最近利用多模式数据旨在建立面部动作单元（AU）检测模型的研究。但是，由于多模式数据的异质性，多模式表示学习成为主要挑战之一。一方面，很难通过仅通过一个特征提取器从多模式中提取相关特征，另一方面，先前的研究并未完全探索多模式融合策略的潜力。例如，早期融合通常需要在推理期间存在所有方式，而晚期融合和中间融合则增加了特征学习的网络大小。与晚期融合的大量工作相反，早期融合探索渠道信息的作品很少。本文提出了一个新型的多模式网络，称为多模式通道混合（MCM），作为一种预训练的模型，以学习强大的表示形式，以促进多模式融合。我们在自动面部动作单元检测的下游任务上评估学习的表示形式。具体而言，它是一个单个流编码器网络，该网络在早期融合中使用频道混合模块，在下游检测任务中仅需要一种模态。

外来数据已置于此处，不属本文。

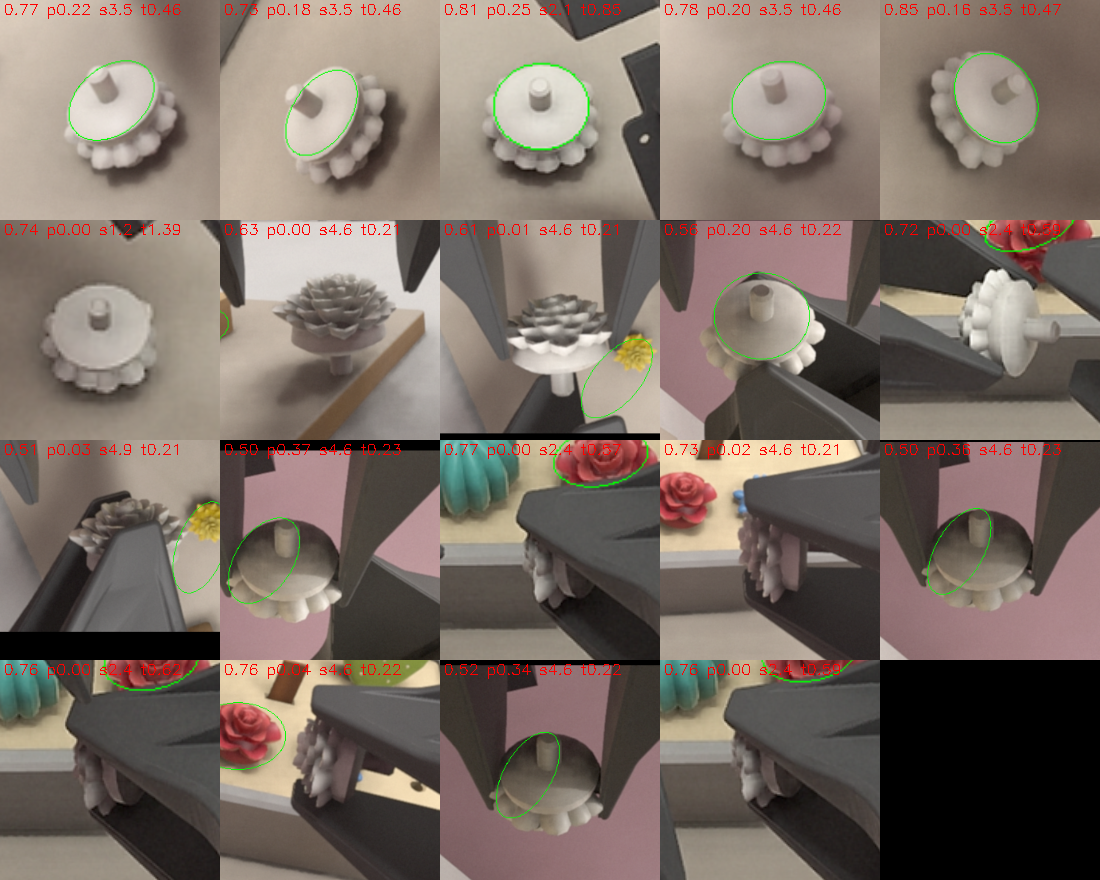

我们还利用蒙版的VIT编码器从融合图像中学习特征，并使用两个VIT解码器重建两个模式。我们已经在两个公共数据集（称为BP4D和DISFA）上进行了广泛的实验，以评估所提出的多模式框架的有效性和鲁棒性。结果表明我们的方法是可比或优越的，它与最新的基线方法相当。

在本文中，我们研究了从许多嘈杂的随机线性测量值中恢复低级别基质的问题。我们考虑以下设置的设置，即基地矩阵的等级是未知的，并使用矩阵变量的过度指定的分组表示，其中全局最佳解决方案过拟合，并且与基础基础真相不符。然后，我们使用梯度下降和小的随机初始化解决了相关的非凸问题。我们表明，只要测量运算符能够满足受限的等轴测特性（RIP），其等级参数缩放具有地面真相矩阵等级，而不是使用过度指定的矩阵变量进行缩放，那么梯度下降迭代就会在特定的轨迹上朝向地面。 - 正确矩阵并在适当停止时获得了几乎信息理论上的最佳恢复。然后，我们提出了一种基于共同持有方法的有效的早期停止策略，并表明它可以检测到几乎最佳的估计量。此外，实验表明，所提出的验证方法也可以有效地用于图像恢复，并具有深层图像先验，从而使图像过度参与了深层网络。

多维时空数据的概率建模对于许多现实世界应用至关重要。然而，现实世界时空数据通常表现出非平稳性的复杂依赖性，即相关结构随位置/时间而变化，并且在空间和时间之间存在不可分割的依赖性，即依赖关系。开发有效和计算有效的统计模型，以适应包含远程和短期变化的非平稳/不可分割的过程，成为一项艰巨的任务，尤其是对于具有各种腐败/缺失结构的大规模数据集。在本文中，我们提出了一个新的统计框架 - 贝叶斯互补内核学习（BCKL），以实现多维时空数据的可扩展概率建模。为了有效地描述复杂的依赖性，BCKL与短距离时空高斯过程（GP）相结合的内核低级分解（GP），其中两个组件相互补充。具体而言，我们使用多线性低级分组组件来捕获数据中的全局/远程相关性，并基于紧凑的核心函数引入加法短尺度GP，以表征其余的局部变异性。我们为模型推断开发了有效的马尔可夫链蒙特卡洛（MCMC）算法，并在合成和现实世界时空数据集上评估了所提出的BCKL框架。我们的结果证实了BCKL在提供准确的后均值和高质量不确定性估计方面的出色表现。

没有人类在真空中开车。她/他必须与其他道路使用者进行谈判，以在社交交通场景中实现目标。理性的人类驾驶员可以通过隐式通信以社交兼容的方式与其他道路使用者进行互动，以便在互动密集型，关键的安全环境中平稳地完成其驾驶任务。本文旨在审查现有的方法和理论，以帮助理解和重新考虑人类驱动因素与社会自主驾驶之间的互动。我们进行此调查以寻求一系列基本问题的答案：1）道路交通场景中的社交互动是什么？ 2）如何衡量和评估社会互动？ 3）如何建模和揭示社会互动的过程？ 4）人类驾驶员如何达成隐性协议并在社交互动方面平稳地谈判？本文回顾了建模和学习人类驱动因素之间的社会互动的各种方法，从优化理论和图形模型到社会力量理论以及行为和认知科学。我们还重点介绍了一些新的方向，关键挑战和未来研究的开头问题。